Na sequência, Bárbara Coelho contou aos participantes do Seminário suas experiências nos consultórios de rua. “Ao me deparar com a cena de uso de droga na rua tive que me despir daquilo que eu já tinha de construção social, imaginária e moral. Isso que o Bruno disse sobre ser cultural com relação a todos os mitos que são produzidos em torno dessa questão das drogas”, afirmou a psicóloga.
Na opinião de Bárbara, uma das primeiras constatações quando inicia o trabalho nas chamadas cracolândias é que “justamente a cracolândia não existe, mas trata-se de um efeito de um discurso marginalizante em torno daquela região”.

A contexto social foi a abordagem central de Marcus Vinicius de Oliveira Silva, que iniciou dizendo que quem tem problemas com drogas é porque não sabe controlar o seu gozo. “Temos que refletir sobre a sociedade na qual aprendemos a gozar e aí é preciso pensar como é que socialmente, dos pontos de vista histórico e social isto está colocado. Lembrem-se que a substância que constituiu o primeiro modo de construção colonial foi o álcool, que fazia parte da ração como recompensa, como manejo do próprio processo de dominação”, pontuou.

“Nós não sabemos discutir racismo e não conseguimos falar sobre desigualdade social. O crack só se tornou problema quando o estado de bem-estar social viveu seu momento mais eufórico da sociedade brasileira, quando houve melhora na renda geral da sociedade e essas pessoas passaram a ser parentes dessas que ficam na rua.
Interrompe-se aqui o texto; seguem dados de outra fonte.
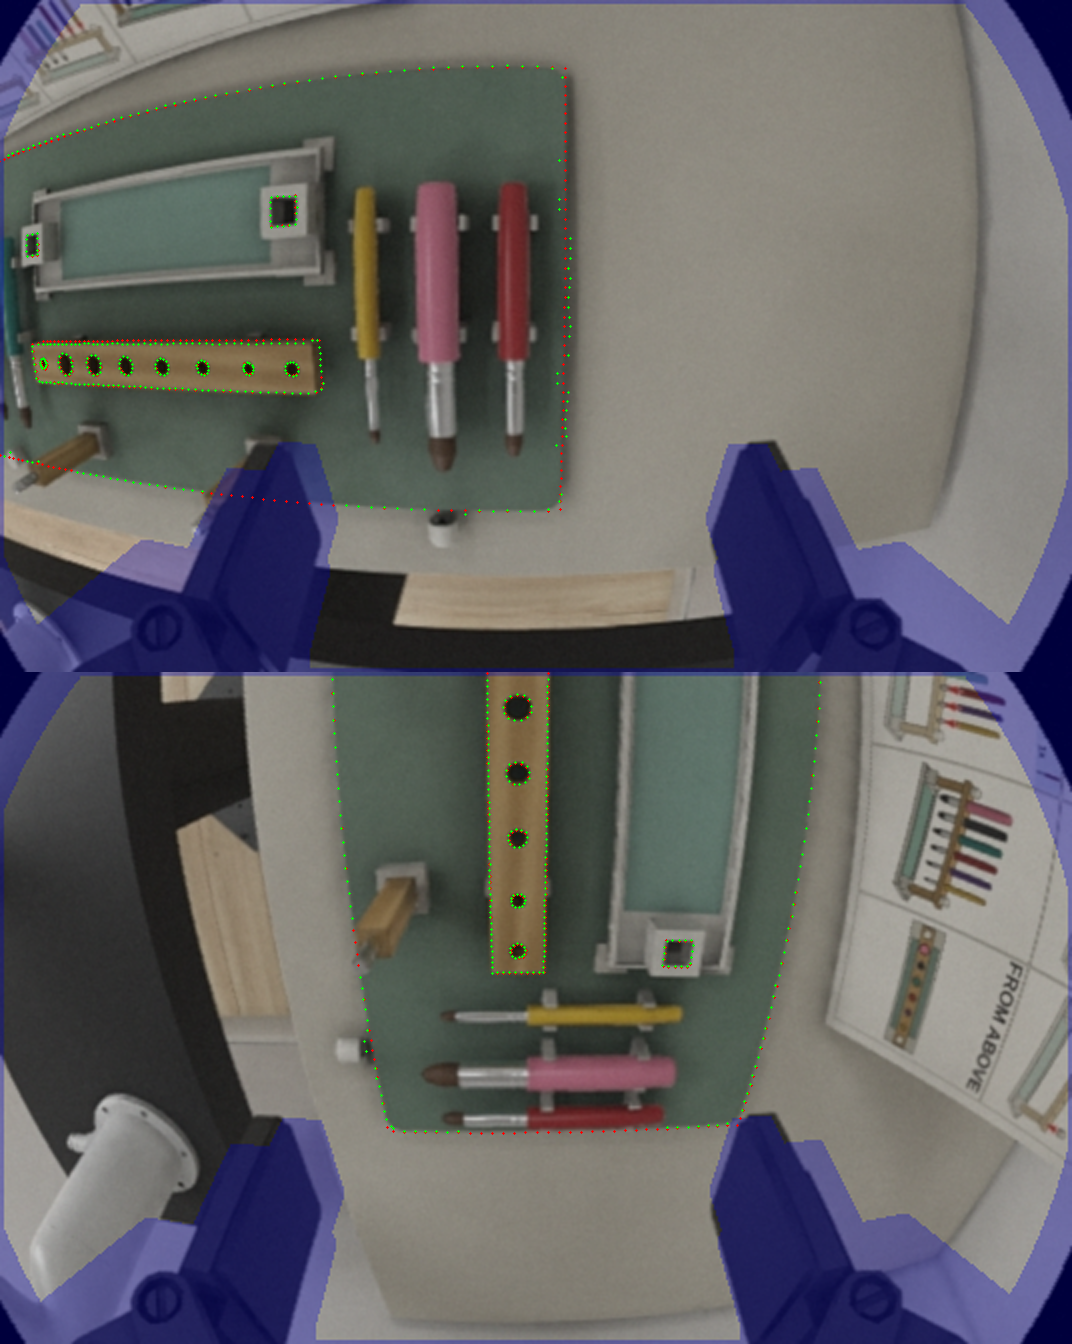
Portanto, se nós psicólogos quisermos fazer um avanço na nossa intervenção no tema álcool e drogas, teremos que recolocar o tema do racismo e da desigualdade social para compreender a produção desses sujeitos que usam drogas”, disse ele antes de passar a palavra para Maria Lúcia Karan.

A juíza então encerrou a fase de exposições lembrando que a proibição é que tornou as drogas ilícitas e criminalizou a conduta de seus produtores e consumidores. “A simples declaração de guerra contra as drogas já mostra o descompromisso dessa política com os direitos fundamentais dos indivíduos. A proibição acrescenta danos muito mais graves que as drogas em si mesmas”, afirmou.
Ela classificou de “irracional” a decisão de enfrentar o problema de saúde com sistema penal, pois assim o Estado agrava esse próprio problema de saúde. Em sua opinião, a guerra às drogas mata muito mais do que as drogas. “E não é um combate contra as coisas, mas contra as pessoas. Os inimigos nesta guerra são os pobres, marginalizados, não brancos, desprovidos de poder.  A proibição do consumo das drogas foi instituída e se mantém sobre o pretexto de proteção a saúde, mas esse pretexto revela um dos maiores paradoxos insanos da política: ela causa maiores riscos e danos à mesma saúde que enganosamente anuncia que quer prever e proteger. As drogas são consideradas proibidas sem levar em consideração a quantidade a ser consumida, falam apenas de riscos, danos, dependência”, encerrou a advogada.